Few national political reporters returned to South Carolina after the January contests. While North Carolina was seriously contested in the fall and actually voted for Obama, and Georgia proved to be quite close indeed, McCain carried South Carolina by the comfortable but not huge spread of 54%-45%. Whites voted nearly 3-to-1 for McCain, including young whites. Blacks voted 96%-4% for Obama. Although the Obama campaign did not target South Carolina, many blacks were inspired to vote. First-time voters went 59%-40% for Obama. Whether this will permanently improve Democrats’ position in the state is unclear; the exit poll showed party identification 41%-38% Republican.
Congressional Districting
| 111th Congress: 2 D, 4 R |
After the 2000 census, control of the South Carolina redistricting process was split between Democratic Gov. Jim Hodges and the Republican-controlled Legislature. In September 2001, the Legislature passed a plan with no major changes. It expanded the black-majority 6th District, which extends from Columbia to Charleston and includes much of the Lowcountry and Pee Dee area. Hodges vetoed the plan and Republicans failed to override. A three-judge federal court took over, and in March 2002 decided on a plan that smoothed out the lines considerably and reduced the black percentage in the 6th District to 57%.
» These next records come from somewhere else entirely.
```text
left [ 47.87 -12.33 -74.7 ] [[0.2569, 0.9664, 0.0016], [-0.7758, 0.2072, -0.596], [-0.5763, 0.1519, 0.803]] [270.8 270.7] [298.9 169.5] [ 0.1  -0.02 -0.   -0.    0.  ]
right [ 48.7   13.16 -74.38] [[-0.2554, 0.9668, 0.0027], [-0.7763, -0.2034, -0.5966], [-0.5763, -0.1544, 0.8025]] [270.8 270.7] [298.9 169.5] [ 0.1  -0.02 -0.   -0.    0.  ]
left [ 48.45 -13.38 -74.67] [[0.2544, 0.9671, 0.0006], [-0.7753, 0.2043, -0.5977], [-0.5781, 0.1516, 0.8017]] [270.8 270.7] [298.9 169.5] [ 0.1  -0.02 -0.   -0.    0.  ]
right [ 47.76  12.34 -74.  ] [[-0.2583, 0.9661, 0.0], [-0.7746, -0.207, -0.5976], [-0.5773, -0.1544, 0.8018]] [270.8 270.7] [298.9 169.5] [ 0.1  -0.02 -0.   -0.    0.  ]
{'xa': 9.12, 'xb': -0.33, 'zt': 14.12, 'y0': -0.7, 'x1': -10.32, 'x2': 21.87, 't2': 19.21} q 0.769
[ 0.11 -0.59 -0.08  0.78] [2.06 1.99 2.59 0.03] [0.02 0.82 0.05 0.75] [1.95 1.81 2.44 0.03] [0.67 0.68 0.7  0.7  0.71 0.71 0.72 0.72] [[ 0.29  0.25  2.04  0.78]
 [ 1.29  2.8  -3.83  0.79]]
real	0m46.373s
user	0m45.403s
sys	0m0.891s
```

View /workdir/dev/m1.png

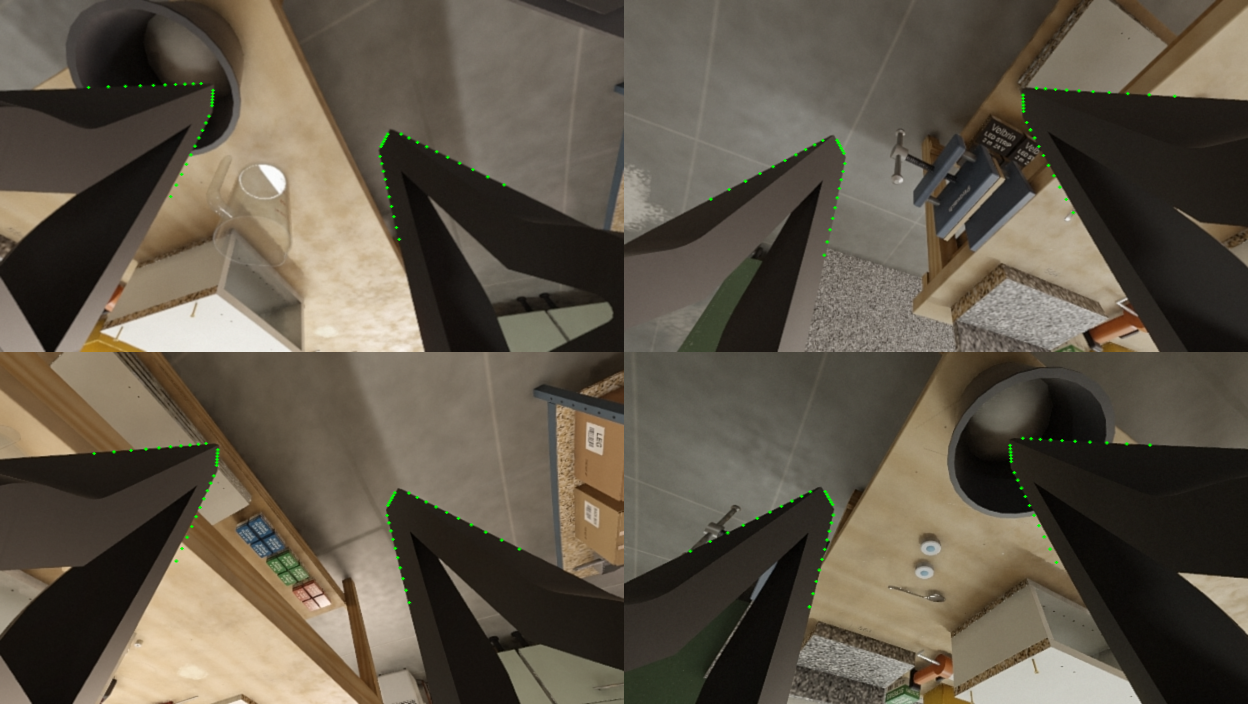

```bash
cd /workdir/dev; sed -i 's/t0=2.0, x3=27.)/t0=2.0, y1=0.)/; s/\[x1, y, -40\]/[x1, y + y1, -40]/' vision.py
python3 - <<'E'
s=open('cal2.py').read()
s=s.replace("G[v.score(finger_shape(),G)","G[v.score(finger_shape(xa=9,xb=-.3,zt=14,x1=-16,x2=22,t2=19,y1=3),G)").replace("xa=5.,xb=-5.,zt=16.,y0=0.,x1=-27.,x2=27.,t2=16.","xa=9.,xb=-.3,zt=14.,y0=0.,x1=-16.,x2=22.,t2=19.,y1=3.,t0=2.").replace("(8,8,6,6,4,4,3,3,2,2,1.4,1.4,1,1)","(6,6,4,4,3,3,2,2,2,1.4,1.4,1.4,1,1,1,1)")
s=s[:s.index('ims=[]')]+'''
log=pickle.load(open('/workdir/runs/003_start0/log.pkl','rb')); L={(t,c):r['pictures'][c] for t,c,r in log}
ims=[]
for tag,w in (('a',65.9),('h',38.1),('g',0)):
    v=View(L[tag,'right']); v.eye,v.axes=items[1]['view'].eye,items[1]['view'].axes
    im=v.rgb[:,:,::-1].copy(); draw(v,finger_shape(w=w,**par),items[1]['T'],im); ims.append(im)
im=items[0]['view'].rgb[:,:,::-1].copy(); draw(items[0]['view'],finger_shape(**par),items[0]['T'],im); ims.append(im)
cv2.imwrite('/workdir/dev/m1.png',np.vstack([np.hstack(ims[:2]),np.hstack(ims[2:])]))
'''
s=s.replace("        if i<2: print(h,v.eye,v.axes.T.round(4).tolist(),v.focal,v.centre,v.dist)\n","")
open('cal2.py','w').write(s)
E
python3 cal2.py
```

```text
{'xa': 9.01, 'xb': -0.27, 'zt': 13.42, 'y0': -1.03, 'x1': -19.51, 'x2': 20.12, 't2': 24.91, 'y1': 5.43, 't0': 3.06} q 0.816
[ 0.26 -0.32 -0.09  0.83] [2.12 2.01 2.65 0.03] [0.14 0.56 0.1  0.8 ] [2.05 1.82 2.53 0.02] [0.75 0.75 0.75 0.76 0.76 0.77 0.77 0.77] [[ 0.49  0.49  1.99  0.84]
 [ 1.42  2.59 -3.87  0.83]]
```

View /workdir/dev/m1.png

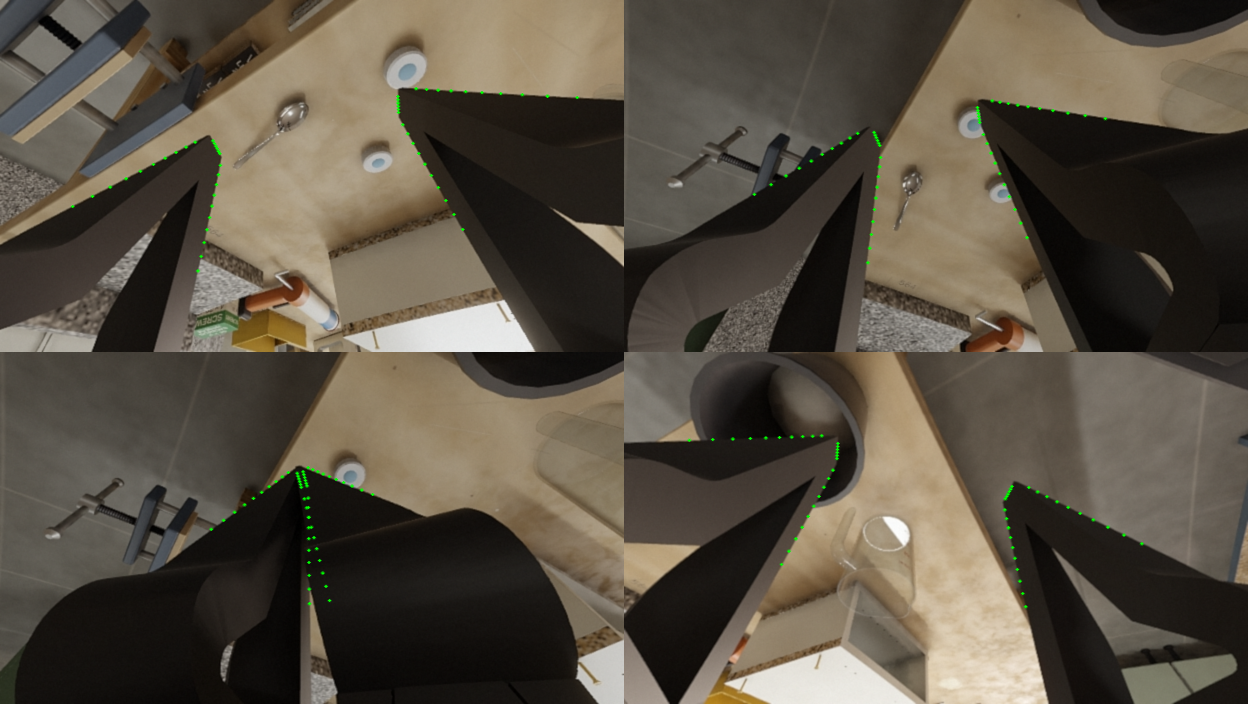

South Carolina is expected to gain a seat from the 2010 census, though if the recession reduces growth, it might not. Republicans enter the 2010 election cycle with the governorship and substantial legislative majorities, and are likely to retain them. In addition, there may be pressure to create a second black-majority district, though that would require boundaries considerably more convoluted than the current plan. The state’s highest-growth areas—metro Charleston and Hilton Head, the Grand Strand, the exurbs of metro Charlotte—tend to vote Republican.